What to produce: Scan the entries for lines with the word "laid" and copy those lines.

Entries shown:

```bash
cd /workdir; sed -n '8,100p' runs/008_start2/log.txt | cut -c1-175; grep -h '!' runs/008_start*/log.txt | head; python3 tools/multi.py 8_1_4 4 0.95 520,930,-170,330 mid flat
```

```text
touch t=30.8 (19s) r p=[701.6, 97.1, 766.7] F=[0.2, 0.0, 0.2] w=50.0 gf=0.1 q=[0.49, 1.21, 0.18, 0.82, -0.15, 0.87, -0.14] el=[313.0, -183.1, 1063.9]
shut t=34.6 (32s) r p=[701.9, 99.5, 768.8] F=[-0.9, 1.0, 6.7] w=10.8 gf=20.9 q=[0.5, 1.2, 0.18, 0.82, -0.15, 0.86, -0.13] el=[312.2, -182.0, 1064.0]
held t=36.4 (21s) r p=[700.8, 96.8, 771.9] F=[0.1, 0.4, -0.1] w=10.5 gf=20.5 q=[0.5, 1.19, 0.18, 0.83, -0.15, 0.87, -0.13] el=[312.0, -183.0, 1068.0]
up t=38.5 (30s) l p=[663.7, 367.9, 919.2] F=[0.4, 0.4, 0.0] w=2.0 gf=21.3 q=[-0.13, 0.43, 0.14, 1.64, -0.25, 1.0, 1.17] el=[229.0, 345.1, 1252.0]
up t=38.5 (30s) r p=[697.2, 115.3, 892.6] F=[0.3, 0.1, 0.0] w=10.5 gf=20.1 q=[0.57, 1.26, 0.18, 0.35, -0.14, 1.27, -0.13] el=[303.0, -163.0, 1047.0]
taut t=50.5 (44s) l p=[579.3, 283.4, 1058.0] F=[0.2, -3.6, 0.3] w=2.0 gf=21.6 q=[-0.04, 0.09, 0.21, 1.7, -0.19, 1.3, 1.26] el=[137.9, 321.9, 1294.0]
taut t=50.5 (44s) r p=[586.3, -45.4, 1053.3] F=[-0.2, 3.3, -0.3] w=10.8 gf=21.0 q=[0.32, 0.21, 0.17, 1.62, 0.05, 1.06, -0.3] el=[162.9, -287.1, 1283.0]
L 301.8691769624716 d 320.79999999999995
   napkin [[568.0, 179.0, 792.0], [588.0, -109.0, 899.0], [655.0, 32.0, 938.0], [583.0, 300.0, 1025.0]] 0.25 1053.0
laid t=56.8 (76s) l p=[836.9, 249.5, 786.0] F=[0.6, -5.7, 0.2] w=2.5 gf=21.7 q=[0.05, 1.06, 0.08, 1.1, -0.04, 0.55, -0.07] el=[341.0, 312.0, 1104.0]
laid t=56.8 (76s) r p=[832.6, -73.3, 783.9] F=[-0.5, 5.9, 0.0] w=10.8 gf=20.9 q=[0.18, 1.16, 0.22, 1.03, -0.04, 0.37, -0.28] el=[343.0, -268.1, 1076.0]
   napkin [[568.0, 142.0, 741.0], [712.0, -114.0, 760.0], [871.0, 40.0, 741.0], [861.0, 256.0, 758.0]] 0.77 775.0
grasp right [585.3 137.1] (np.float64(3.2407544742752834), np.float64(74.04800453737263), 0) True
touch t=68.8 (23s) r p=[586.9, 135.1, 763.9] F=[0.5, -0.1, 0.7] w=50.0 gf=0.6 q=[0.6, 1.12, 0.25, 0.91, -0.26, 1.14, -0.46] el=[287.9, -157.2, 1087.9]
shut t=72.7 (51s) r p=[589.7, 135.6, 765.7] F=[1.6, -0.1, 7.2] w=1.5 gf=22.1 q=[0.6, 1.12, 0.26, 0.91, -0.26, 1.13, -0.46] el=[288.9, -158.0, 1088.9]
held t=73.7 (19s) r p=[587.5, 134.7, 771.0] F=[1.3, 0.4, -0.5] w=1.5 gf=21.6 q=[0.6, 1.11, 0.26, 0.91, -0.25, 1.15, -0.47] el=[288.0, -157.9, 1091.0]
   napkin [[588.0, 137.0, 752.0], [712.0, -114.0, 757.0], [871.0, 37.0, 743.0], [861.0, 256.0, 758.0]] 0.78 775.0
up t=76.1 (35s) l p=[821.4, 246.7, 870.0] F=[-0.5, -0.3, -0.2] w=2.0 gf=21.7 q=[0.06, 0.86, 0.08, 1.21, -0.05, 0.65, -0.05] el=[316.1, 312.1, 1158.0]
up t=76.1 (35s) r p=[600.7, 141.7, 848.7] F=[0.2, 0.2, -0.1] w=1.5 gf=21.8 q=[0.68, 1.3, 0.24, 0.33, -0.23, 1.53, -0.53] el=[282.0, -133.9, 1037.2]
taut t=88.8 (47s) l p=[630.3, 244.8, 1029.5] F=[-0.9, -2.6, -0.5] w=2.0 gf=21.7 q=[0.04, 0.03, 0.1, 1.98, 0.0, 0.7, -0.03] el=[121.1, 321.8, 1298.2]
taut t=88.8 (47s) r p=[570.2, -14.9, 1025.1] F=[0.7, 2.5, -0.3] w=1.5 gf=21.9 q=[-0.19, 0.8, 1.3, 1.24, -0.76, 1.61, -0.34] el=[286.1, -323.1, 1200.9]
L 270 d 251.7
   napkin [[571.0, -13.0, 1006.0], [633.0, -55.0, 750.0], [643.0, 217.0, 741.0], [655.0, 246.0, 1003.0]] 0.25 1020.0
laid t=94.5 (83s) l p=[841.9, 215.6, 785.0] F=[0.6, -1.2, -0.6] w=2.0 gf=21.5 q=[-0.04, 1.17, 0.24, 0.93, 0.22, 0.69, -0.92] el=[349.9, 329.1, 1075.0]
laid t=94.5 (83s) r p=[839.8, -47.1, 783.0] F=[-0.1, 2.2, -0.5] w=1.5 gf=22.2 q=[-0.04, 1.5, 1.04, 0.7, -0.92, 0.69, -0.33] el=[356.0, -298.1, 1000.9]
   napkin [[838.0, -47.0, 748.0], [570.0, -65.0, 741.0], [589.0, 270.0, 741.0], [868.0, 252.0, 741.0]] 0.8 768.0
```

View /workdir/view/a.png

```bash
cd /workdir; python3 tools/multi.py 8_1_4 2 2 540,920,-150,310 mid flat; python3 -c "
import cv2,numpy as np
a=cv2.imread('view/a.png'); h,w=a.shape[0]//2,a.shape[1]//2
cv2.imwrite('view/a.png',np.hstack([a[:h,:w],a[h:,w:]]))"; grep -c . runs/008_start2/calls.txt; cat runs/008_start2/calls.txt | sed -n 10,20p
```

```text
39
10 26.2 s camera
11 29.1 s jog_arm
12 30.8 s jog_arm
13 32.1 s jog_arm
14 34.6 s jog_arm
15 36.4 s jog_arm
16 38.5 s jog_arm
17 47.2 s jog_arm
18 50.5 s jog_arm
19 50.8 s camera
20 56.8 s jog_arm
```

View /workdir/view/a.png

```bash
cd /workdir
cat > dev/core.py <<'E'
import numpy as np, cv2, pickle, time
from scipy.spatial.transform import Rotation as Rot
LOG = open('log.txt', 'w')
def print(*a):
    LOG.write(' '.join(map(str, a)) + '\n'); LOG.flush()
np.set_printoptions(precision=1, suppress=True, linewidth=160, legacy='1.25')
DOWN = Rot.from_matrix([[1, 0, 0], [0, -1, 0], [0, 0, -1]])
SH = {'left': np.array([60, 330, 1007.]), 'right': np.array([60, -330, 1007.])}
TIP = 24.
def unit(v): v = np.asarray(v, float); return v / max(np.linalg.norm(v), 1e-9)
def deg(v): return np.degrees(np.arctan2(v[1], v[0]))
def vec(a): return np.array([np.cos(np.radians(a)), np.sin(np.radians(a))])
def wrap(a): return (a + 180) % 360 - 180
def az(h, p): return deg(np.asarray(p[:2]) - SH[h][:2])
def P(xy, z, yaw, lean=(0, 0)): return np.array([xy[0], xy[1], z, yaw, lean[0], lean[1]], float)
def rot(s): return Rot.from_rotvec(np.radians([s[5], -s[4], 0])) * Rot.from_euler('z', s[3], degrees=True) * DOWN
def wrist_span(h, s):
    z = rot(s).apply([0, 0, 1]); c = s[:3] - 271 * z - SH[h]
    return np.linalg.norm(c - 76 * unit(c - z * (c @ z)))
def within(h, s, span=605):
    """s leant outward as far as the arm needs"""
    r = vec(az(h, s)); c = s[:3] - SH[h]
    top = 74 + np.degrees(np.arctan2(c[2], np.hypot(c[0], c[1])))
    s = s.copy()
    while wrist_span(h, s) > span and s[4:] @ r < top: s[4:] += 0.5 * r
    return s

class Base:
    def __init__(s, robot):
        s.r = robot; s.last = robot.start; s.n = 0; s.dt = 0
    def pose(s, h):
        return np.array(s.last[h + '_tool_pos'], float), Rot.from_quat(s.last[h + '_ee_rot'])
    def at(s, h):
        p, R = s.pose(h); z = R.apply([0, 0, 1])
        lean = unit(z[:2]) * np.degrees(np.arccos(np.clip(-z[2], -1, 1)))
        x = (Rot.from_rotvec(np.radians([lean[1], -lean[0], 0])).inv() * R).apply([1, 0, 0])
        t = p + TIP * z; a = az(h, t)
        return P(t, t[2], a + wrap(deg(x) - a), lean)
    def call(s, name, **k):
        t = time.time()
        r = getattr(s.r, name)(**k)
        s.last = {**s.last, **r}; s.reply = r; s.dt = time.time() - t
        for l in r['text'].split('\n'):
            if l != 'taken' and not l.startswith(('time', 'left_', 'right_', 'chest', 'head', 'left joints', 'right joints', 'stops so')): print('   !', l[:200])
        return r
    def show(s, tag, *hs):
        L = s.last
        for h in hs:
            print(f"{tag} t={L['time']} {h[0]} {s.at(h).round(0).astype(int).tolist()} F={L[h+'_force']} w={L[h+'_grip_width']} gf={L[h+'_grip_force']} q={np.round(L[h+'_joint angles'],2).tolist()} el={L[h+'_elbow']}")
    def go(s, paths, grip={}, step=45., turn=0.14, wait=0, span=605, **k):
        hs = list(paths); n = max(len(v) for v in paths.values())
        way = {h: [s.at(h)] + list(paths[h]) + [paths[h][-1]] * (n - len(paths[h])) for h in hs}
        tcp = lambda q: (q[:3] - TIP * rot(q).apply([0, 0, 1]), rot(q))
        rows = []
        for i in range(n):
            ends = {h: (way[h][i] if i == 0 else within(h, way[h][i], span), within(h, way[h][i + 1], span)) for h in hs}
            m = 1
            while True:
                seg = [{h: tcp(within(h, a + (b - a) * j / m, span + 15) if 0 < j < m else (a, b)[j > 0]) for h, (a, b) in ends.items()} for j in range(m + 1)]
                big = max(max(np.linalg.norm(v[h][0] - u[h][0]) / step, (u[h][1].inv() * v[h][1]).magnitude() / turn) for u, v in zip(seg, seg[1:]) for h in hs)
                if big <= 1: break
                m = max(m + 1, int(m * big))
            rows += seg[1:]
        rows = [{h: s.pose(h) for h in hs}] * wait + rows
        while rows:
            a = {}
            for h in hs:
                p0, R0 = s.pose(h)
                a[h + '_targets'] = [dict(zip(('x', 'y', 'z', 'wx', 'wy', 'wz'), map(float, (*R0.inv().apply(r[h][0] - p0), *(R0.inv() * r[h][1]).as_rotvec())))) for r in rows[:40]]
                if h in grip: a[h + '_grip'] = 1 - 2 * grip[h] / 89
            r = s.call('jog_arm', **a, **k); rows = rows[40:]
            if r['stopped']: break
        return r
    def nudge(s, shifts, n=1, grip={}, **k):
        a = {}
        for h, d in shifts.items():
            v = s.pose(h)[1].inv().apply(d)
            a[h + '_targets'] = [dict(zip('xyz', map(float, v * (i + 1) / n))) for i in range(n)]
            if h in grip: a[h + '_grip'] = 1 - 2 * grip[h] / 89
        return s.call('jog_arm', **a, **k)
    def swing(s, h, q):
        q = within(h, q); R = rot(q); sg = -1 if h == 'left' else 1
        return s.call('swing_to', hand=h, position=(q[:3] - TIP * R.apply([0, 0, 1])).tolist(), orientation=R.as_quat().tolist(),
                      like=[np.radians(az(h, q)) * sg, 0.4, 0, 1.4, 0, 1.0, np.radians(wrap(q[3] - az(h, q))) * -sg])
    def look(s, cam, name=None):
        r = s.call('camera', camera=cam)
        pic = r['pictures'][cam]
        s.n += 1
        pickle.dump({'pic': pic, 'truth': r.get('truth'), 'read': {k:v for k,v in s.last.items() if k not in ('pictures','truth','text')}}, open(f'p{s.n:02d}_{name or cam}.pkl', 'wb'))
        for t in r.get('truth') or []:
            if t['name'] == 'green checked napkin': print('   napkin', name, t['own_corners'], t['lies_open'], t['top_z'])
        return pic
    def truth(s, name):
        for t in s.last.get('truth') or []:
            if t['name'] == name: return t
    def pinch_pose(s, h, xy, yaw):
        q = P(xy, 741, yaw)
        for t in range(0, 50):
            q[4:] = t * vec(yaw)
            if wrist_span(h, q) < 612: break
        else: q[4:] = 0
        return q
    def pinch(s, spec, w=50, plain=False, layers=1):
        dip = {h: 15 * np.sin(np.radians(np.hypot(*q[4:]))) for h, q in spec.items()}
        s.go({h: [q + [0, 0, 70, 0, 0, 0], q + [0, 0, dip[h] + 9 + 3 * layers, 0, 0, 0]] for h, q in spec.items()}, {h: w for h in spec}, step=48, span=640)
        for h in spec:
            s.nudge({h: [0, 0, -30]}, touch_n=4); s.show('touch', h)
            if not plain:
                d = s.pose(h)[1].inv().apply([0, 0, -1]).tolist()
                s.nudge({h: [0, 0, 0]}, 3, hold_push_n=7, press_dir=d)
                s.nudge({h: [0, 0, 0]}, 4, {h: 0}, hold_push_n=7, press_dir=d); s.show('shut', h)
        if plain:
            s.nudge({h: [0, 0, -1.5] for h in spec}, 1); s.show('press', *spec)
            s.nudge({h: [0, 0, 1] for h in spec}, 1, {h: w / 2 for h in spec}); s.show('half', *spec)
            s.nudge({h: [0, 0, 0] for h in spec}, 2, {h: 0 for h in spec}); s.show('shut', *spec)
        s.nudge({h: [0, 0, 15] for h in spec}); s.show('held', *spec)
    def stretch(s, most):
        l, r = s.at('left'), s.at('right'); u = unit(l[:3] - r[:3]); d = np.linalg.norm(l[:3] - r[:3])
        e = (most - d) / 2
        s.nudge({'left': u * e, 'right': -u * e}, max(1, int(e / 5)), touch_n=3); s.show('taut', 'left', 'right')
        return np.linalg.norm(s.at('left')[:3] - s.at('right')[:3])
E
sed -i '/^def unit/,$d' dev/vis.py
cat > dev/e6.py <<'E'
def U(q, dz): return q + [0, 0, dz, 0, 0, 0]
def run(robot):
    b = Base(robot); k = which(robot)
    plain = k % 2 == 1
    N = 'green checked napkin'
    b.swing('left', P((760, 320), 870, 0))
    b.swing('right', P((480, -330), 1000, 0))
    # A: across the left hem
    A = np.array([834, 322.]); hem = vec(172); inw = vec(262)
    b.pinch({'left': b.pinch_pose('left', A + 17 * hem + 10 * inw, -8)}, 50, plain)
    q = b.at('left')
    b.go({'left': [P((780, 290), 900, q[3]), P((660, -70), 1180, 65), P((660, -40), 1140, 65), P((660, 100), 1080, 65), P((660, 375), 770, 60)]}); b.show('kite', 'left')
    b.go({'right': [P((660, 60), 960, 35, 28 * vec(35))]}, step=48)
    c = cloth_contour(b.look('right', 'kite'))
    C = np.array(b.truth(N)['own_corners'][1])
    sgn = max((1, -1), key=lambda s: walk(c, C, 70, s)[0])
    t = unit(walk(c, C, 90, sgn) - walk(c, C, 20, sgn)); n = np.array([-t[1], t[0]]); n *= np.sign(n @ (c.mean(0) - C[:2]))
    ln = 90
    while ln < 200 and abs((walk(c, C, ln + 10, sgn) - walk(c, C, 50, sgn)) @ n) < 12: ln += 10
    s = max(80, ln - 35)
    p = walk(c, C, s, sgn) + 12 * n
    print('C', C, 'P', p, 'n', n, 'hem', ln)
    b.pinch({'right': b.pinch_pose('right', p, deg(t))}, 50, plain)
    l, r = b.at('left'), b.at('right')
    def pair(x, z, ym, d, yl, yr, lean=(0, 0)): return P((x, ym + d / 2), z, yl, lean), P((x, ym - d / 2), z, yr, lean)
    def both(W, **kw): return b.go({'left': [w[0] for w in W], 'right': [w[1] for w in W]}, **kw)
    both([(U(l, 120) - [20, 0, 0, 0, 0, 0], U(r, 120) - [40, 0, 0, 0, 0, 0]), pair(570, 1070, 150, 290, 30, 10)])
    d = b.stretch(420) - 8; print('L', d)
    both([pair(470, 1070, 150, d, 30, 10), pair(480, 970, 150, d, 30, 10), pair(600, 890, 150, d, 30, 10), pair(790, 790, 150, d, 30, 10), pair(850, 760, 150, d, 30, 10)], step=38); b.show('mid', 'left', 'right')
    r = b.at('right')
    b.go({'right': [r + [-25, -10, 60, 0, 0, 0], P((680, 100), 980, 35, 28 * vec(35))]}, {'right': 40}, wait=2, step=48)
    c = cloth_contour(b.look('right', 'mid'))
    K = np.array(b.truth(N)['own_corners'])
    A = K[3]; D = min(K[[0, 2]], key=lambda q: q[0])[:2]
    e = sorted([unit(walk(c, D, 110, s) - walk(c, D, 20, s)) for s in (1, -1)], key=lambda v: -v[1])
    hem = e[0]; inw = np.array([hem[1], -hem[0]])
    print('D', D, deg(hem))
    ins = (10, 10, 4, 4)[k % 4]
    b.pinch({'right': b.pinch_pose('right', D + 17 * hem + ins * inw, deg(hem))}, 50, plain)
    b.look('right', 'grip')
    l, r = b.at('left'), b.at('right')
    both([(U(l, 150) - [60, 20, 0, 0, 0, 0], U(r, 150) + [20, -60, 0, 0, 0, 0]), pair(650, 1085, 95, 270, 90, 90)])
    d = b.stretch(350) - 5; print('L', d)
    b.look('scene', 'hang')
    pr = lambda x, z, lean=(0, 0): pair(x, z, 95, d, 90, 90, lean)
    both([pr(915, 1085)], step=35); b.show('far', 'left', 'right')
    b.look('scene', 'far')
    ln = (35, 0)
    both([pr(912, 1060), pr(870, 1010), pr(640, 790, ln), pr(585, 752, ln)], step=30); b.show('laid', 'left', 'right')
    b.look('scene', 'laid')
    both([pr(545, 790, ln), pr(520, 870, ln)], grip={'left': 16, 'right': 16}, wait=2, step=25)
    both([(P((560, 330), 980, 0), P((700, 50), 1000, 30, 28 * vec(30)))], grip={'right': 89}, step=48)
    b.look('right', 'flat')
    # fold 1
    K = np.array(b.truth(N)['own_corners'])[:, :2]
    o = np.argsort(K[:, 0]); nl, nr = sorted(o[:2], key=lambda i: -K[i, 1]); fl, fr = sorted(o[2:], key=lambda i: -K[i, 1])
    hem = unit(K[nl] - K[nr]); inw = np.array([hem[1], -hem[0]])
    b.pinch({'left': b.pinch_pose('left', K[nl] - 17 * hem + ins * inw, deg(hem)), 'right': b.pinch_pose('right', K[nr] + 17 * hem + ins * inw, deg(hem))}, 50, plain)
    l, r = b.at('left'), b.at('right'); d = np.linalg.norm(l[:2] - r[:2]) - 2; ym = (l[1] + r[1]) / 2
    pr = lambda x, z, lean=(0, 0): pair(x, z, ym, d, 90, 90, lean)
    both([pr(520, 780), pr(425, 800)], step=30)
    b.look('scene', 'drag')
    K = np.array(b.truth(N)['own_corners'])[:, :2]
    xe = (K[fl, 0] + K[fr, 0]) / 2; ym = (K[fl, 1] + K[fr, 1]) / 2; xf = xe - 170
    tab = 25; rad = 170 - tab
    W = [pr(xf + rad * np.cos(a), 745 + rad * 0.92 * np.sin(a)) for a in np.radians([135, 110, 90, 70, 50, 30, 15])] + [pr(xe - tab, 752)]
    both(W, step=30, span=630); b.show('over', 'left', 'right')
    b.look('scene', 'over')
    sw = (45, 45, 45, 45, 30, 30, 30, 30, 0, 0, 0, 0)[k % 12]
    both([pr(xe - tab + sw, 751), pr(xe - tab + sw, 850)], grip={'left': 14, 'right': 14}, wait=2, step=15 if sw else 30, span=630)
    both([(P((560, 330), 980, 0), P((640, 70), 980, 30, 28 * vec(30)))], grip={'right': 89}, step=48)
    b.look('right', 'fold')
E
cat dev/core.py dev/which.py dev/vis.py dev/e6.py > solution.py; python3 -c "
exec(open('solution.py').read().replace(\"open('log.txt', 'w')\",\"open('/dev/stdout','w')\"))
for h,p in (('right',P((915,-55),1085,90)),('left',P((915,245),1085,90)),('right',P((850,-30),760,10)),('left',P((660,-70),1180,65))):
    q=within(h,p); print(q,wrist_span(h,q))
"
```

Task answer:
laid t=56.8 (76s) l p=[836.9, 249.5, 786.0] F=[0.6, -5.7, 0.2] w=2.5 gf=21.7 q=[0.05, 1.06, 0.08, 1.1, -0.04, 0.55, -0.07] el=[341.0, 312.0, 1104.0]
laid t=56.8 (76s) r p=[832.6, -73.3, 783.9] F=[-0.5, 5.9, 0.0] w=10.8 gf=20.9 q=[0.18, 1.16, 0.22, 1.03, -0.04, 0.37, -0.28] el=[343.0, -268.1, 1076.0]
laid t=94.5 (83s) l p=[841.9, 215.6, 785.0] F=[0.6, -1.2, -0.6] w=2.0 gf=21.5 q=[-0.04, 1.17, 0.24, 0.93, 0.22, 0.69, -0.92] el=[349.9, 329.1, 1075.0]
laid t=94.5 (83s) r p=[839.8, -47.1, 783.0] F=[-0.1, 2.2, -0.5] w=1.5 gf=22.2 q=[-0.04, 1.5, 1.04, 0.7, -0.92, 0.69, -0.33] el=[356.0, -298.1, 1000.9]
    both([pr(912, 1060), pr(870, 1010), pr(640, 790, ln), pr(585, 752, ln)], step=30); b.show('laid', 'left', 'right')
    b.look('scene', 'laid')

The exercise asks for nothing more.